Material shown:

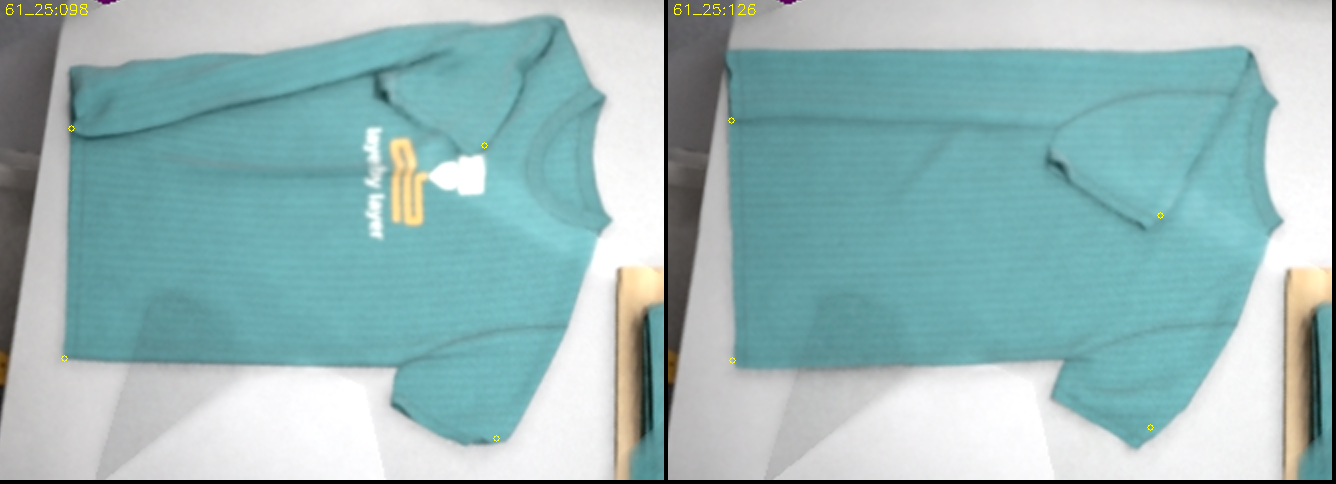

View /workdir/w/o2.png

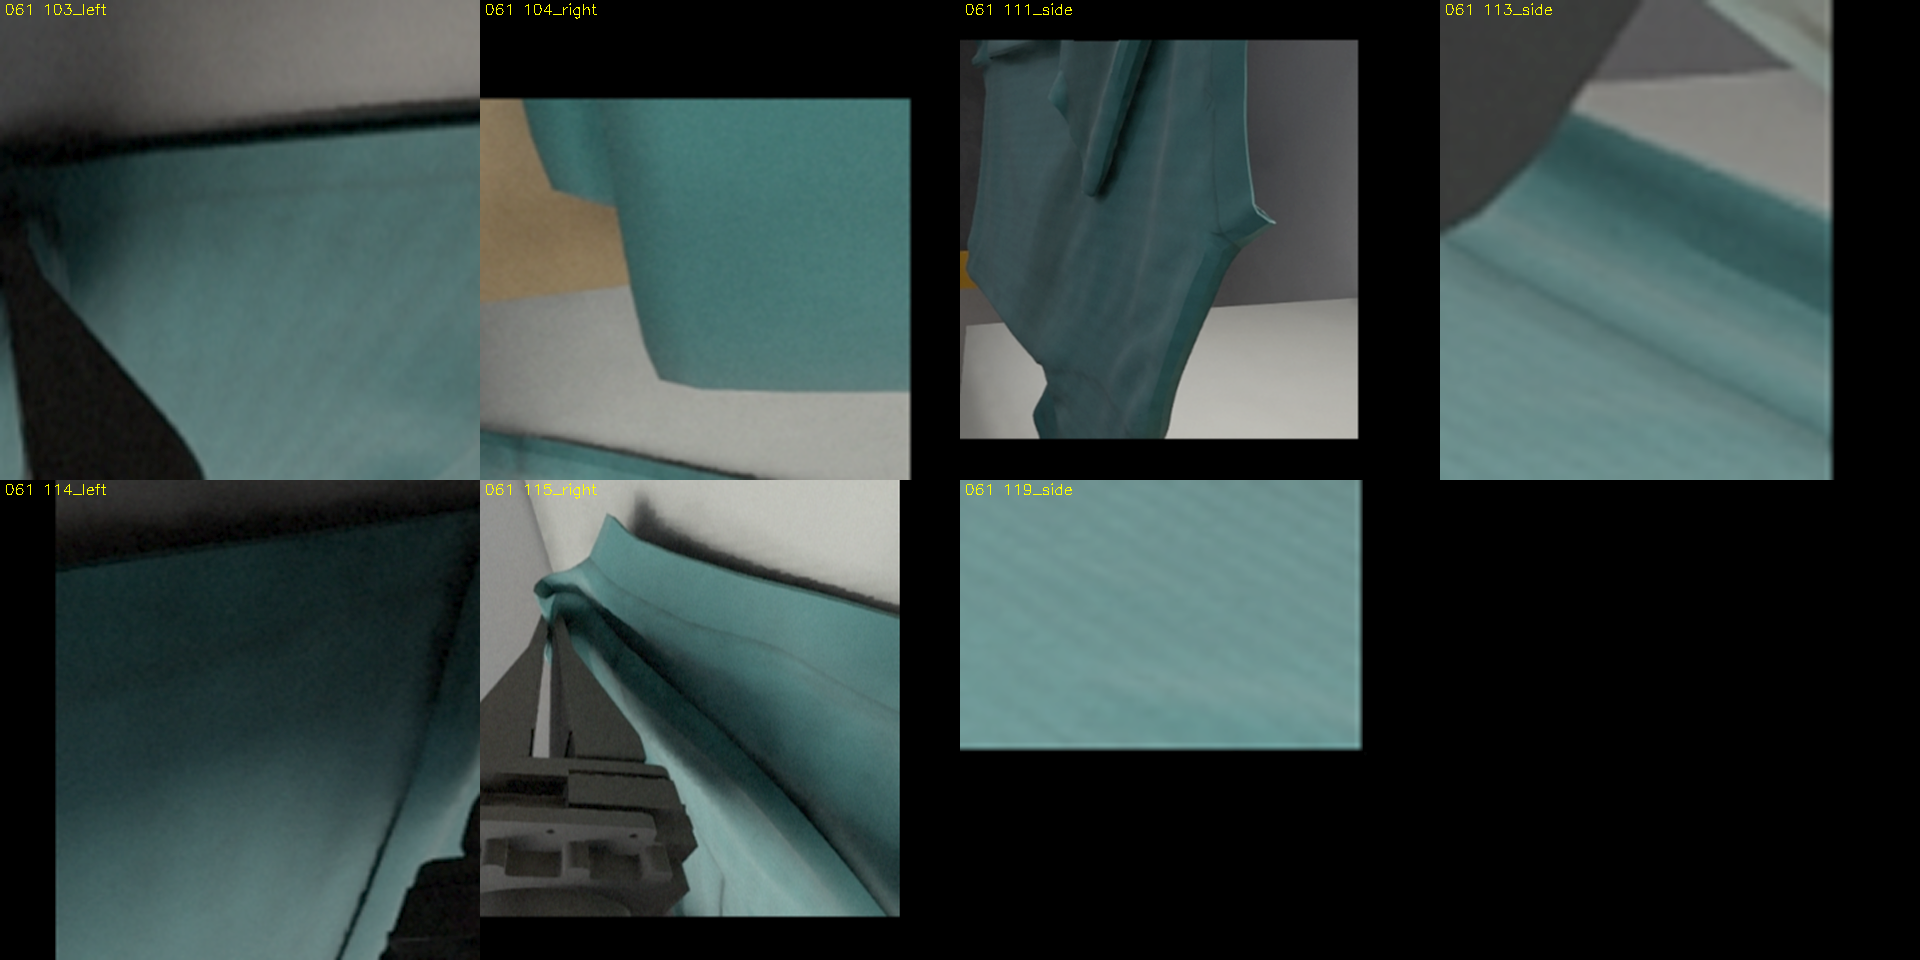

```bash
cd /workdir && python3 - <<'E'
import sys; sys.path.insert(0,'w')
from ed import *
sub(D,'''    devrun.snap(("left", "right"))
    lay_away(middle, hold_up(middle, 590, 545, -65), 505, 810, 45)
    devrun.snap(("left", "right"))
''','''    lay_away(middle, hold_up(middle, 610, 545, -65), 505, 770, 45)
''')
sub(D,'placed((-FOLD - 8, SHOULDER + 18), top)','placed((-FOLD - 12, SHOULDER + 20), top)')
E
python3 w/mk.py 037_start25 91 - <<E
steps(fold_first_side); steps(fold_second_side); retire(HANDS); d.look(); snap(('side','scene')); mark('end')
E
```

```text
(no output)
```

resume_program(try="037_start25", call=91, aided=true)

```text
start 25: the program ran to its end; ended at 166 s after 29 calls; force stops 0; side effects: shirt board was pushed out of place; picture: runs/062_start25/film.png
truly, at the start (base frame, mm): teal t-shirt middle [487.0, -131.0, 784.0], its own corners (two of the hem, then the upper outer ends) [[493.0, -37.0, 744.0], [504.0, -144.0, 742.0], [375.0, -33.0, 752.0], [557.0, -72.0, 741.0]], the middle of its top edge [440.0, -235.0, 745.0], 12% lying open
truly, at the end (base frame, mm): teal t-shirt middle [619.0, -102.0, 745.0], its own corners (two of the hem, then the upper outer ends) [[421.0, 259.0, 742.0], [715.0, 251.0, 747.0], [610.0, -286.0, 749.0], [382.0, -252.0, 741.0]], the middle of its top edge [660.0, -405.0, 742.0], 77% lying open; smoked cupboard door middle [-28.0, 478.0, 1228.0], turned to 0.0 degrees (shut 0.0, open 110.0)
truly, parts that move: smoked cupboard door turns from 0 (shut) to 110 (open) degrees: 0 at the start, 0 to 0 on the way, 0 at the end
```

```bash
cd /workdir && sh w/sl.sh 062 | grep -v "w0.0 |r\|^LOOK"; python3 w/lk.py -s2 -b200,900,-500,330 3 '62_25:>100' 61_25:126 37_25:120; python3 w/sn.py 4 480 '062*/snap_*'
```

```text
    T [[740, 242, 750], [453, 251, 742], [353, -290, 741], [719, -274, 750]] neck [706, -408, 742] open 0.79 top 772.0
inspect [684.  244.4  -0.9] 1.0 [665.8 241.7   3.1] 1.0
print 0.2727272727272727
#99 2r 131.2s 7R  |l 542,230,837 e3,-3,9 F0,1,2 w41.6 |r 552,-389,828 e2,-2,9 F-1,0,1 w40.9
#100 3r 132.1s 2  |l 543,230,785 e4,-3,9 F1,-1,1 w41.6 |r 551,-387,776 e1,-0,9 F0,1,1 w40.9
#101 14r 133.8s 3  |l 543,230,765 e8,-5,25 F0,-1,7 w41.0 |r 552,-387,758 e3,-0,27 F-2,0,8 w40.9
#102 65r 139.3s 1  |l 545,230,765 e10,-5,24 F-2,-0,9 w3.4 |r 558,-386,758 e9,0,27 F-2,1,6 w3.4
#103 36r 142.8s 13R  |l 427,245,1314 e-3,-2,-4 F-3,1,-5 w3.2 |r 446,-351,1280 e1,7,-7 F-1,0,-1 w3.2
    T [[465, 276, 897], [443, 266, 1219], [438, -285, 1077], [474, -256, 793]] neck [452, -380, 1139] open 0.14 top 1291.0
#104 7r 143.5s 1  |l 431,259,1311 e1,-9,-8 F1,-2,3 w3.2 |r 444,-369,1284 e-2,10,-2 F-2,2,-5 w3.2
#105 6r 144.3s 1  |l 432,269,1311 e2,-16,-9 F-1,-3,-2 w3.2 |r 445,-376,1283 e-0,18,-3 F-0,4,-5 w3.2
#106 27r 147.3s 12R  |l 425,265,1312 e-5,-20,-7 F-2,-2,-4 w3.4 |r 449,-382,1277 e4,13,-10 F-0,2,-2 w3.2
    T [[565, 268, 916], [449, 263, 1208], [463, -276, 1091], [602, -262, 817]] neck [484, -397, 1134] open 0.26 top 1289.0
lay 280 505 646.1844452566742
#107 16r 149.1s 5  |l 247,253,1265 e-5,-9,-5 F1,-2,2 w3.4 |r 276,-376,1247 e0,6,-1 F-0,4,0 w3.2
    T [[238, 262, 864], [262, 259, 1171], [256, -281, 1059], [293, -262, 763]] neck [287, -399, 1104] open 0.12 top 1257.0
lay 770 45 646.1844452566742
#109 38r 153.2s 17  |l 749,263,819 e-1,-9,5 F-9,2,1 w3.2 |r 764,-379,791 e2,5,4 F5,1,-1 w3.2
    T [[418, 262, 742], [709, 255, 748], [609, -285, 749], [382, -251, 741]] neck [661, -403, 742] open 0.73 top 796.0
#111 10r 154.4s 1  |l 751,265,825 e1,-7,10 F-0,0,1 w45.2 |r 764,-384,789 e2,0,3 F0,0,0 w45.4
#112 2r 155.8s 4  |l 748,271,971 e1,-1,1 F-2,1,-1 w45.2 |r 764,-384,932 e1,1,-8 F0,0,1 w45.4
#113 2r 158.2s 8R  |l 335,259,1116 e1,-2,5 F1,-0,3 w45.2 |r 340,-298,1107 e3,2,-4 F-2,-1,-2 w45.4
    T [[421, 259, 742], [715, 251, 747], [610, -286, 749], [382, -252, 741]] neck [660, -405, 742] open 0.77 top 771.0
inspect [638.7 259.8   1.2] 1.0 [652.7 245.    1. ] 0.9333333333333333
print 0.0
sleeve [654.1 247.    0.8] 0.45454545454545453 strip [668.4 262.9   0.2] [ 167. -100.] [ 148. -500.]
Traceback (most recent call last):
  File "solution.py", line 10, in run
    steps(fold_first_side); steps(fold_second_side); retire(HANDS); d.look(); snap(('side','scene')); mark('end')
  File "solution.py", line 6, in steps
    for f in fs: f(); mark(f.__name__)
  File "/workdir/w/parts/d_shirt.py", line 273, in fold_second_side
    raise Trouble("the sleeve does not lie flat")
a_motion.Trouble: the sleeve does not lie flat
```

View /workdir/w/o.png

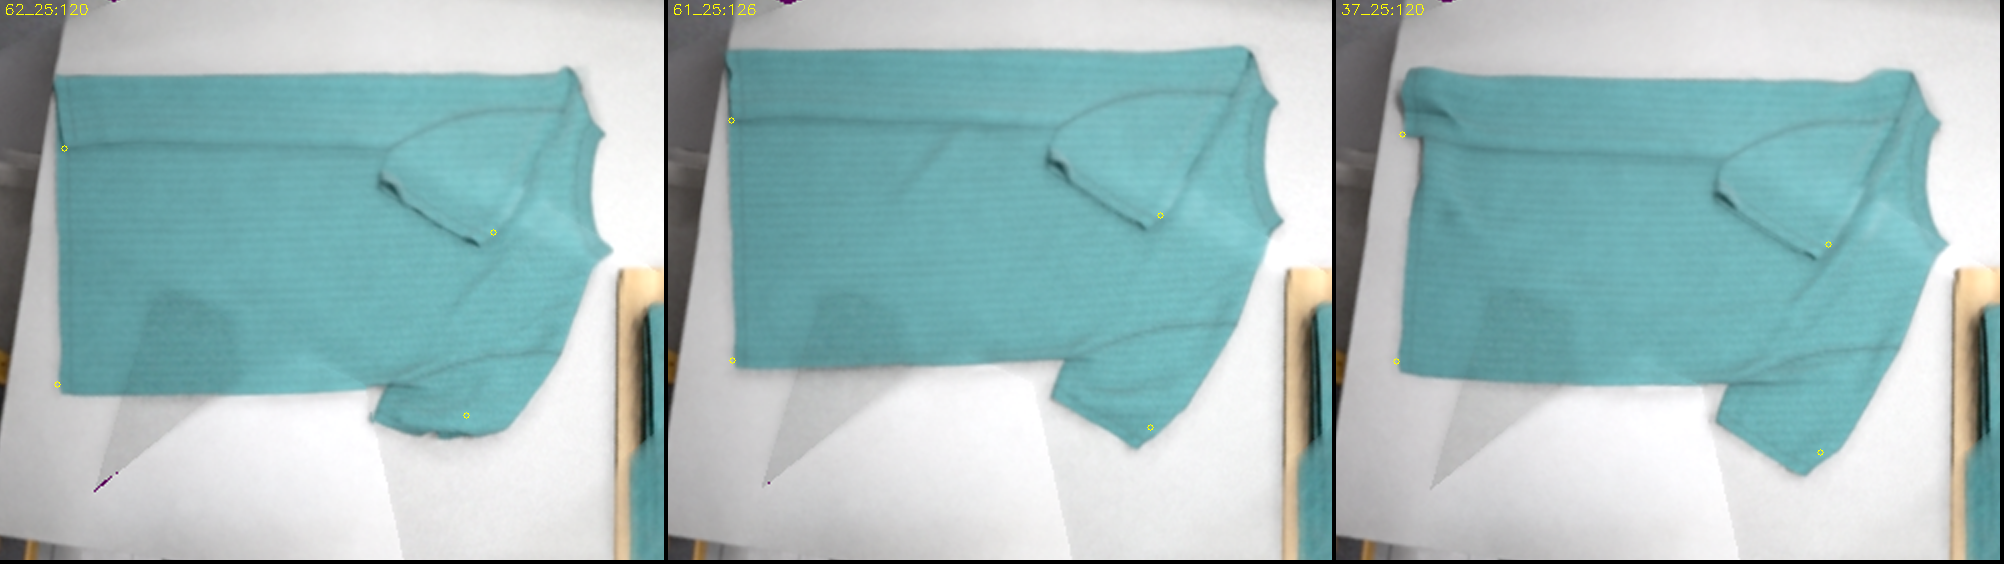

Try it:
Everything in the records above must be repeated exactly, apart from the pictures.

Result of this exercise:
View /workdir/w/o2.png


```bash
cd /workdir && python3 - <<'E'
import sys; sys.path.insert(0,'w')
from ed import *
sub(D,'''    devrun.snap(("left", "right"))
    lay_away(middle, hold_up(middle, 590, 545, -65), 505, 810, 45)
    devrun.snap(("left", "right"))
''','''    lay_away(middle, hold_up(middle, 610, 545, -65), 505, 770, 45)
''')
sub(D,'placed((-FOLD - 8, SHOULDER + 18), top)','placed((-FOLD - 12, SHOULDER + 20), top)')
E
python3 w/mk.py 037_start25 91 - <<E
steps(fold_first_side); steps(fold_second_side); retire(HANDS); d.look(); snap(('side','scene')); mark('end')
E
```

```text
(no output)
```

resume_program(try="037_start25", call=91, aided=true)

```text
start 25: the program ran to its end; ended at 166 s after 29 calls; force stops 0; side effects: shirt board was pushed out of place; picture: runs/062_start25/film.png
truly, at the start (base frame, mm): teal t-shirt middle [487.0, -131.0, 784.0], its own corners (two of the hem, then the upper outer ends) [[493.0, -37.0, 744.0], [504.0, -144.0, 742.0], [375.0, -33.0, 752.0], [557.0, -72.0, 741.0]], the middle of its top edge [440.0, -235.0, 745.0], 12% lying open
truly, at the end (base frame, mm): teal t-shirt middle [619.0, -102.0, 745.0], its own corners (two of the hem, then the upper outer ends) [[421.0, 259.0, 742.0], [715.0, 251.0, 747.0], [610.0, -286.0, 749.0], [382.0, -252.0, 741.0]], the middle of its top edge [660.0, -405.0, 742.0], 77% lying open; smoked cupboard door middle [-28.0, 478.0, 1228.0], turned to 0.0 degrees (shut 0.0, open 110.0)
truly, parts that move: smoked cupboard door turns from 0 (shut) to 110 (open) degrees: 0 at the start, 0 to 0 on the way, 0 at the end
```

```bash
cd /workdir && sh w/sl.sh 062 | grep -v "w0.0 |r\|^LOOK"; python3 w/lk.py -s2 -b200,900,-500,330 3 '62_25:>100' 61_25:126 37_25:120; python3 w/sn.py 4 480 '062*/snap_*'
```

```text
    T [[740, 242, 750], [453, 251, 742], [353, -290, 741], [719, -274, 750]] neck [706, -408, 742] open 0.79 top 772.0
inspect [684.  244.4  -0.9] 1.0 [665.8 241.7   3.1] 1.0
print 0.2727272727272727
#99 2r 131.2s 7R  |l 542,230,837 e3,-3,9 F0,1,2 w41.6 |r 552,-389,828 e2,-2,9 F-1,0,1 w40.9
#100 3r 132.1s 2  |l 543,230,785 e4,-3,9 F1,-1,1 w41.6 |r 551,-387,776 e1,-0,9 F0,1,1 w40.9
#101 14r 133.8s 3  |l 543,230,765 e8,-5,25 F0,-1,7 w41.0 |r 552,-387,758 e3,-0,27 F-2,0,8 w40.9
#102 65r 139.3s 1  |l 545,230,765 e10,-5,24 F-2,-0,9 w3.4 |r 558,-386,758 e9,0,27 F-2,1,6 w3.4
#103 36r 142.8s 13R  |l 427,245,1314 e-3,-2,-4 F-3,1,-5 w3.2 |r 446,-351,1280 e1,7,-7 F-1,0,-1 w3.2
    T [[465, 276, 897], [443, 266, 1219], [438, -285, 1077], [474, -256, 793]] neck [452, -380, 1139] open 0.14 top 1291.0
#104 7r 143.5s 1  |l 431,259,1311 e1,-9,-8 F1,-2,3 w3.2 |r 444,-369,1284 e-2,10,-2 F-2,2,-5 w3.2
#105 6r 144.3s 1  |l 432,269,1311 e2,-16,-9 F-1,-3,-2 w3.2 |r 445,-376,1283 e-0,18,-3 F-0,4,-5 w3.2
#106 27r 147.3s 12R  |l 425,265,1312 e-5,-20,-7 F-2,-2,-4 w3.4 |r 449,-382,1277 e4,13,-10 F-0,2,-2 w3.2
    T [[565, 268, 916], [449, 263, 1208], [463, -276, 1091], [602, -262, 817]] neck [484, -397, 1134] open 0.26 top 1289.0
lay 280 505 646.1844452566742
#107 16r 149.1s 5  |l 247,253,1265 e-5,-9,-5 F1,-2,2 w3.4 |r 276,-376,1247 e0,6,-1 F-0,4,0 w3.2
    T [[238, 262, 864], [262, 259, 1171], [256, -281, 1059], [293, -262, 763]] neck [287, -399, 1104] open 0.12 top 1257.0
lay 770 45 646.1844452566742
#109 38r 153.2s 17  |l 749,263,819 e-1,-9,5 F-9,2,1 w3.2 |r 764,-379,791 e2,5,4 F5,1,-1 w3.2
    T [[418, 262, 742], [709, 255, 748], [609, -285, 749], [382, -251, 741]] neck [661, -403, 742] open 0.73 top 796.0
#111 10r 154.4s 1  |l 751,265,825 e1,-7,10 F-0,0,1 w45.2 |r 764,-384,789 e2,0,3 F0,0,0 w45.4
#112 2r 155.8s 4  |l 748,271,971 e1,-1,1 F-2,1,-1 w45.2 |r 764,-384,932 e1,1,-8 F0,0,1 w45.4
#113 2r 158.2s 8R  |l 335,259,1116 e1,-2,5 F1,-0,3 w45.2 |r 340,-298,1107 e3,2,-4 F-2,-1,-2 w45.4
    T [[421, 259, 742], [715, 251, 747], [610, -286, 749], [382, -252, 741]] neck [660, -405, 742] open 0.77 top 771.0
inspect [638.7 259.8   1.2] 1.0 [652.7 245.    1. ] 0.9333333333333333
print 0.0
sleeve [654.1 247.    0.8] 0.45454545454545453 strip [668.4 262.9   0.2] [ 167. -100.] [ 148. -500.]
Traceback (most recent call last):
  File "solution.py", line 10, in run
    steps(fold_first_side); steps(fold_second_side); retire(HANDS); d.look(); snap(('side','scene')); mark('end')
  File "solution.py", line 6, in steps
    for f in fs: f(); mark(f.__name__)
  File "/workdir/w/parts/d_shirt.py", line 273, in fold_second_side
    raise Trouble("the sleeve does not lie flat")
a_motion.Trouble: the sleeve does not lie flat
```

View /workdir/w/o.png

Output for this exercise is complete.